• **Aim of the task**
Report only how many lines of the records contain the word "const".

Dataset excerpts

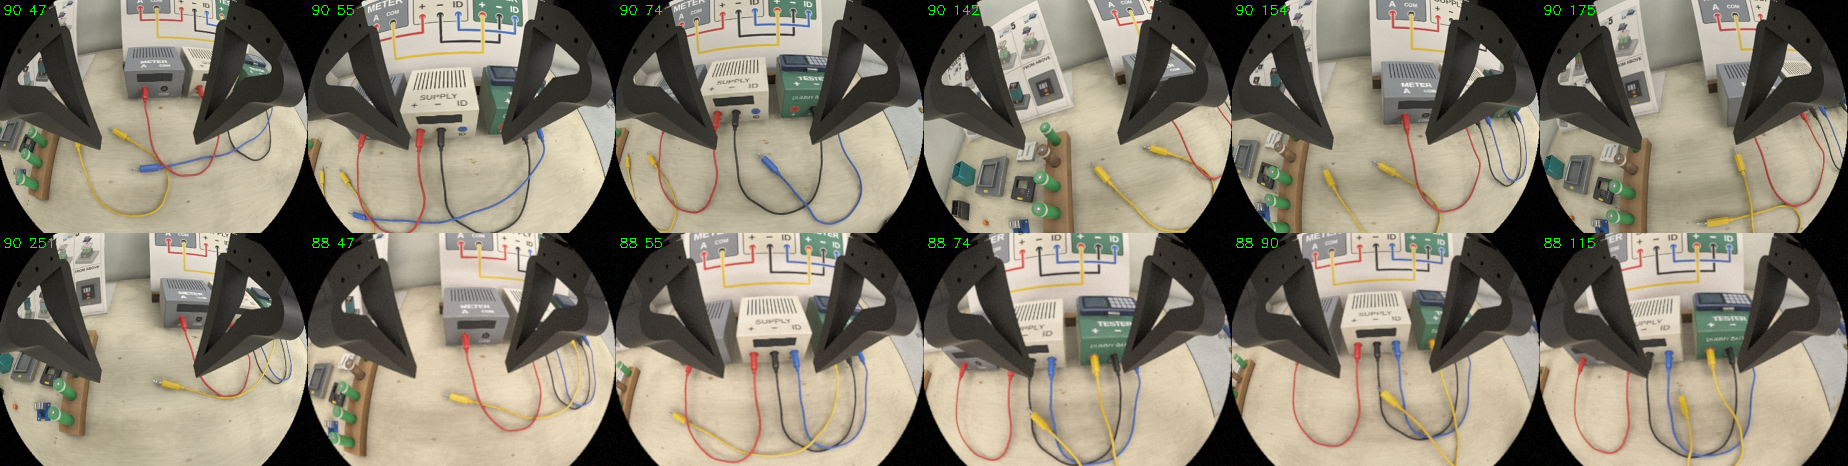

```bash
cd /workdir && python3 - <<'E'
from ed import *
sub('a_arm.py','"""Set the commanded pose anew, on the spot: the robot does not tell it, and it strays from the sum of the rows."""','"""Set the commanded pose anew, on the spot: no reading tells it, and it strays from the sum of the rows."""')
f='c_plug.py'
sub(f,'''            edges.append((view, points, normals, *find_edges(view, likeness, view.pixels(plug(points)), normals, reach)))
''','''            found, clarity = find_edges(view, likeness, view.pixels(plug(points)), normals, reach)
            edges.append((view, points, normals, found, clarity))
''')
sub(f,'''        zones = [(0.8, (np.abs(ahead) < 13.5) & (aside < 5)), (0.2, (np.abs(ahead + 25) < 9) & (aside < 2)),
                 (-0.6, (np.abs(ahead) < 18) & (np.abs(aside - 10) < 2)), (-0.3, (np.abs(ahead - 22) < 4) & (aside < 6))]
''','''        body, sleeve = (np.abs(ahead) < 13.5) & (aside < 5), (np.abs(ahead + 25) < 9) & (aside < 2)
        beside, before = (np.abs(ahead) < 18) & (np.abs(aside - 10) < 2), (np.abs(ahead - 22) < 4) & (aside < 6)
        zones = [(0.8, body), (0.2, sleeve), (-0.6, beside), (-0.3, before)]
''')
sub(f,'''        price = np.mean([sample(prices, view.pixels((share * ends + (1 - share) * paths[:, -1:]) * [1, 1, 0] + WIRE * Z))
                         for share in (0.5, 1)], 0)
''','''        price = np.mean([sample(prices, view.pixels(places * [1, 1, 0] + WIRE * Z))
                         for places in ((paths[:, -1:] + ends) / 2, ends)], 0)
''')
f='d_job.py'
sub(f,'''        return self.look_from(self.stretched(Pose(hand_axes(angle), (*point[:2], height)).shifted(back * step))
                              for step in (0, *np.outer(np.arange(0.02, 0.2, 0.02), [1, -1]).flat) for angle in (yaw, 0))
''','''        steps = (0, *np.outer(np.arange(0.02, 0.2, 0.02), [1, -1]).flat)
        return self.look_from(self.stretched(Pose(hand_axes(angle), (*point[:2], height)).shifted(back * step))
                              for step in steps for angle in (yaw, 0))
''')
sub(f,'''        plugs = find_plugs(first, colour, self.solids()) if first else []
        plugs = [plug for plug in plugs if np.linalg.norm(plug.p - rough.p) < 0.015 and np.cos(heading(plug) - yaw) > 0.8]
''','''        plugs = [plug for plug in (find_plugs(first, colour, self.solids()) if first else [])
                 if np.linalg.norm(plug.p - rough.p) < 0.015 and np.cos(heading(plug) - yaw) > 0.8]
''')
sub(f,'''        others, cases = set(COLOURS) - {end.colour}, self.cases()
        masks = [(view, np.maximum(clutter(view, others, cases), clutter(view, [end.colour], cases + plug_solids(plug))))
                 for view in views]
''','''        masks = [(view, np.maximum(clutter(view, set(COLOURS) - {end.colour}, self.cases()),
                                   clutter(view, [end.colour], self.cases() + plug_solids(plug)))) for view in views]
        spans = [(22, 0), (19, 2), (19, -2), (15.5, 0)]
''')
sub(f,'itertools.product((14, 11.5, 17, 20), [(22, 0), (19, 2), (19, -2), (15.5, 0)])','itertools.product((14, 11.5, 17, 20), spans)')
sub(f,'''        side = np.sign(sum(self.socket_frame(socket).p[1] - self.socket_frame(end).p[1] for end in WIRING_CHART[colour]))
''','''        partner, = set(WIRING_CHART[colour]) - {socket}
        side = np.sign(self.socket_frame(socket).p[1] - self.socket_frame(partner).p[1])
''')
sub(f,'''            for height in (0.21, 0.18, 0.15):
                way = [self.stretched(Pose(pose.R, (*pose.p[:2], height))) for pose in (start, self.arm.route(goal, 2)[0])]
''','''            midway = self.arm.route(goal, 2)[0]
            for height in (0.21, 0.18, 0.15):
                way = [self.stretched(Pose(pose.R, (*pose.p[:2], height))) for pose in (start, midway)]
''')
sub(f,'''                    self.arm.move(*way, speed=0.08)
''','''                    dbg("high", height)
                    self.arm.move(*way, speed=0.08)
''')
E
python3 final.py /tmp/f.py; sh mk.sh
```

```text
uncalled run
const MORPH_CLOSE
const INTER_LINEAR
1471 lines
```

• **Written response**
2